英会話

英会話を始めるのによい時期。どのタイミングでスタートすればよいのか

英会話を始めるのに適した時期はいつなのだろうか。その答えはいまである。英会話にかぎった話ではないが、ものごとに習熟するのには時間がかかる。生まれてすぐに歩き出す赤ちゃんはいないし(お釈迦さまはこのかぎりではない)、いきなりエンストせずにマニュアル車に乗れる人もいない(私はいまだに公道上でエンストする)。

そして、人生の時間はかぎられている。ひとつのことに上達するのには時間がかかり、時間はかぎられている。あなたが有限資産である時間を、人生でもっとも多く持っているのがいまなのである。それゆえ、いまこそが英会話をスタートすべきタイミングということになる。

とはいえ現代人は多忙である。あなたも、忙しい合間をぬって英会話を始めたいと考えているかもしれない。そこで、もし選べるのであれば仕事の閑散期にスタートするのが望ましい。当然ながら仕事が忙しいと、それを言い訳にして毎日の英会話をサボりやすくなるからだ。

自分自身にサボる口実を与えないために、なるべく暇な時期にスタートするのがベストといえる。

なぜ日本人は、英語を話せるようにならないのか。理由は2つあると考える。

1つは大昔に人間が獲得した怠けるという性質。もう1つは日本独特の社会文化に起因する。

前者は、日本列島がまだ朝鮮半島と地続きであった時代にさかのぼる。人々は狩猟採集してくらしていた。その日暮らしで、食料が確実に手に入るという保障はない。そうすると、あてもなく新しいことに手を出すのではなく、慣れ親しんだテリトリーを中心になるべくエネルギーを消費しない生活を営むことになる。命をリスクにさらす新しいことには手を出さず同じことを繰り返す、つまり怠けるという性質が獲得されたと考える。
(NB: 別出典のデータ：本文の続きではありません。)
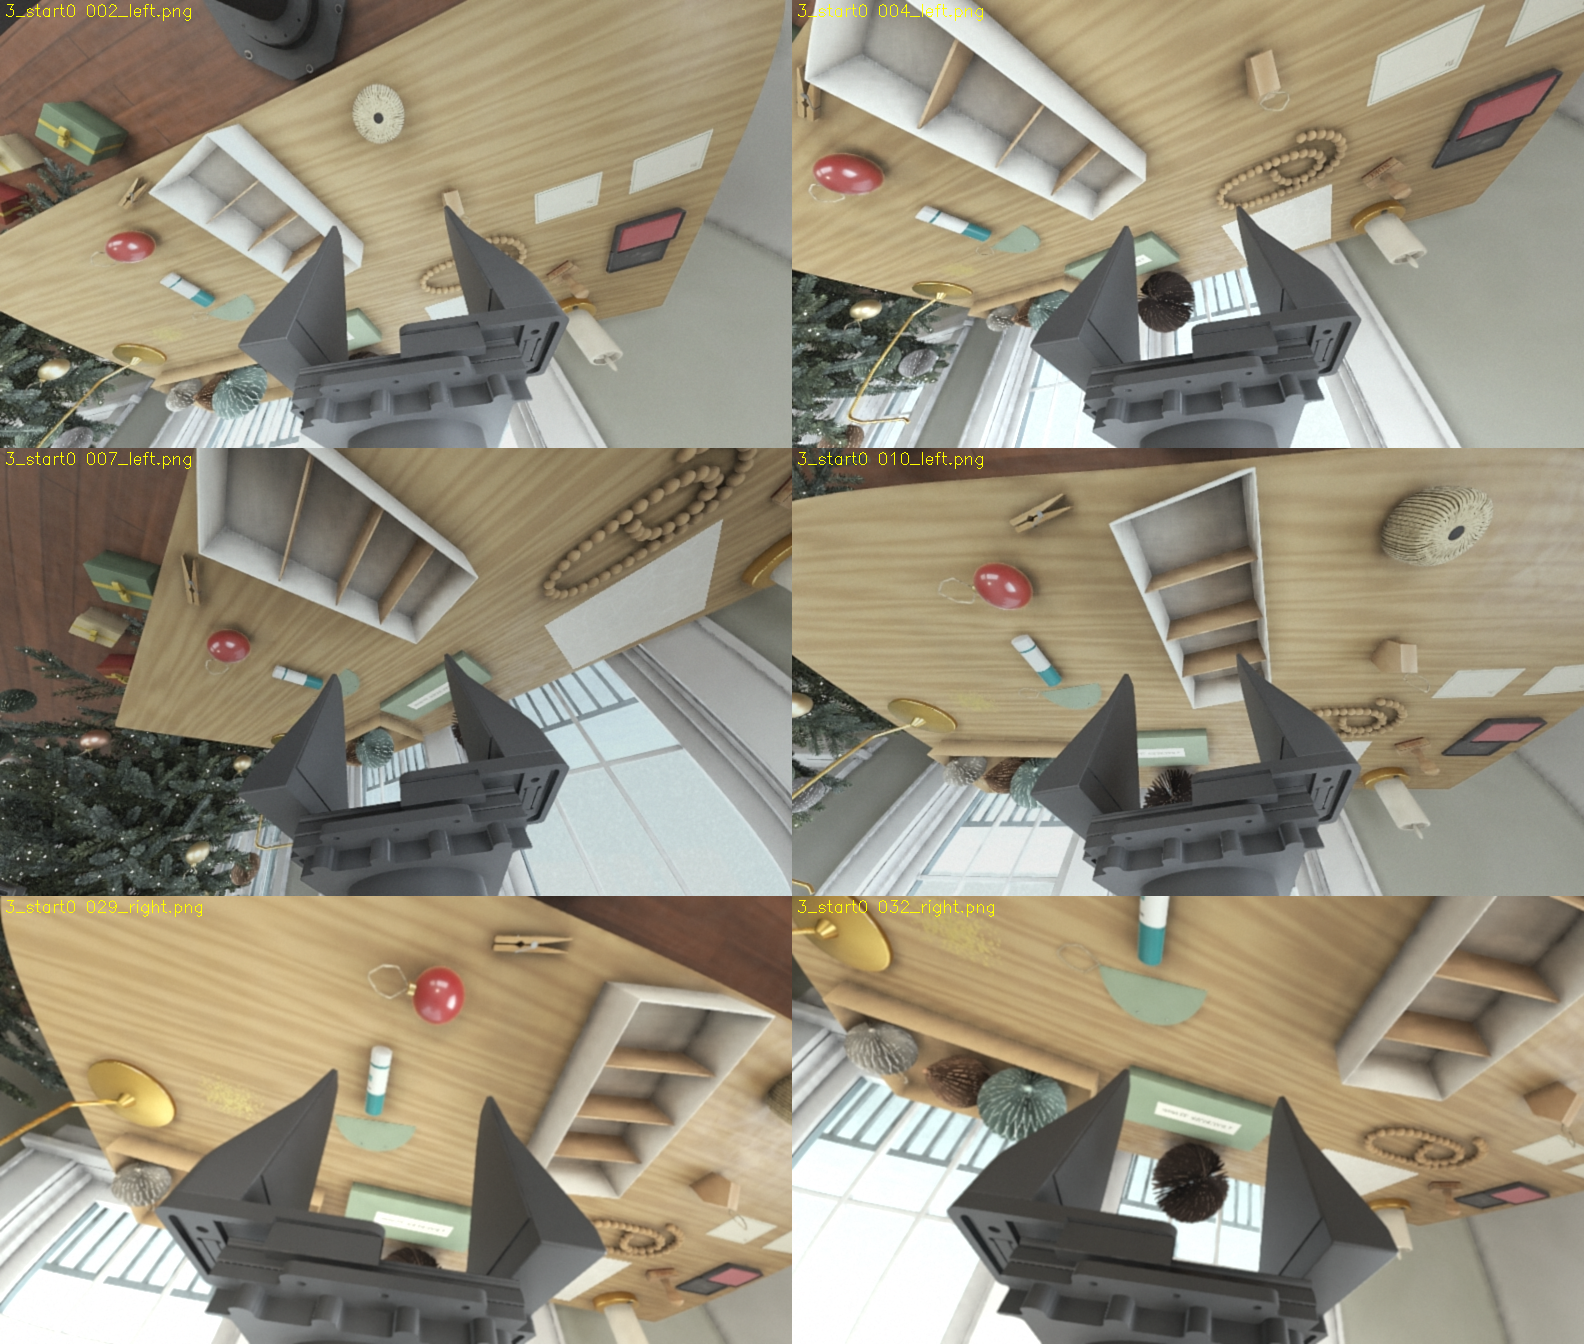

後者は失敗を許さない日本のハラキリ文化だ。日本人は失敗をとても恐れる。取り返しのつかない過ちを犯せば死んでお詫びをする、という文化なのだ。自衛隊に思いが通じなかった三島由紀夫は割腹したし、不祥事があると組織のトップのクビが飛ぶ。そんな社会では、人は保守化する。失敗を恐れ周囲の様子をうかがう。ムラ社会である。

このように、ただでさえ新しいことをするにはエネルギーが必要なうえに、失敗を恐れるマインドが我々にはプリインストールされている。

この前提に立ち、英会話を身につけるためには、失敗を恐れサボりたがりのあなた自身に打ち克つための工夫が必要なのだ。何かを始めようとするとき、絶対に続けてやるぞ、と意気込む情熱は尊い。しかし、その情熱ははかないものなのだ。継続するためには習慣化が必要で、習慣化するには、やらずにはいられない仕組み化が大切だ。

英会話を始めるのに適したタイミングは、選べるのであれば忙しくない時期。常に忙しいというのであれば、いまである。